2017 was the year that volatility died.
No other year even comes close to the number of low VIX readings in
the 8's and 9's. Records continued to be set in 2017 and each time
VIX spiked just a little bit, baseline volatility settled to an even
lower level afterward. Even the VIX high for the year was minor by
historical standards. During a brief August pullback, VIX hit a high
of 17.28. For perspective, there have been some years where the VIX
would never have dropped below
that level. The index has not been above 20 since the 2016 election.
2017 Weekly VIX Chart. Nothing to see here. |
Looking at the SPX, the low for the
year happened on January 3, the first day of trading. The high
happened less than 2 weeks ago on December 18. There's been a very
steady march upward all year, broken only briefly by minor pullbacks.

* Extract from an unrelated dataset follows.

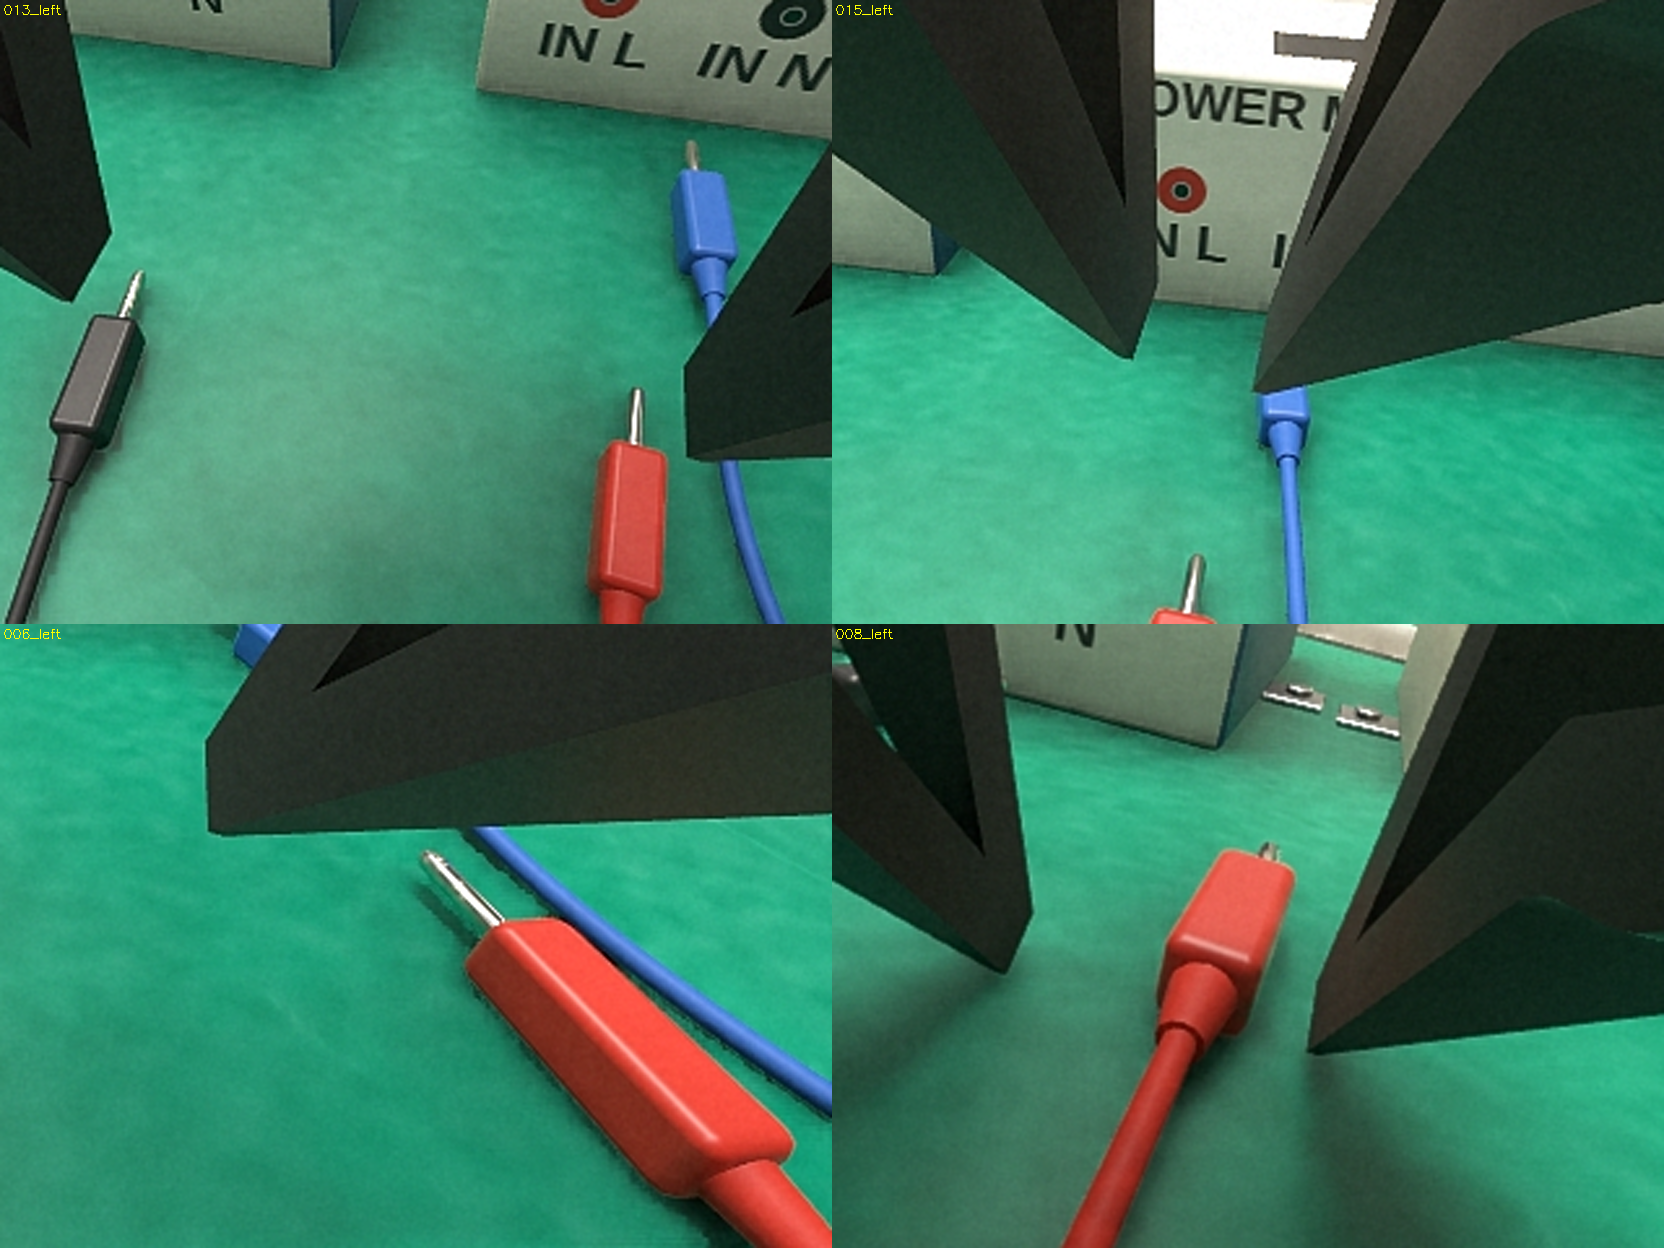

Those waiting for lower prices to get in were repeatedly left
behind and bears were nowhere to be found. Even the brief August
spike in volatility barely shows up on the 2017 SPX chart. Every
month was positive in 2017.
2017 Weekly chart SPX chart |
The slow, steady, and persistent nature
of the market's climb was reflected in the low VIX readings all year,
making it incredibly easy to trade volatility on the short side. Even
though volatility was low, the structure of VIX futures remained in
contango, so all of the short volatility funds had terrific
performance selling more expensive VIX futures and buying them back
at lower prices. A simple buy-and-hold of the short volatility funds
would have had the following returns in 2017:
2017 Returns:
SVXY: +170.7%
XIV: +175.5%
VMIN: +109.6%
Shorting the long volatility funds
without rebalancing would have yielded the following returns (before
any borrowing fees):
2017 Returns (inverse/short):
UVXY: +93.6%
TVIX: +93.6%
VXX: +71.4%
VMAX: +81.5%
It's clear to see that one didn't even
really need to trade these funds in 2017. If one had the stomach to
handle a few 15-20% drawdowns along the way, a simple entry on the
first trading day of the year would have yielded impressive results
with no skill or effort required. 2017 was volatility trading for
dummies.
It's not surprising that “expert”
volatility traders seem to be showing up in every corner of the
internet now. With such extreme complacency, it's common to see the
promotion some very aggressive, and unwise trading methods.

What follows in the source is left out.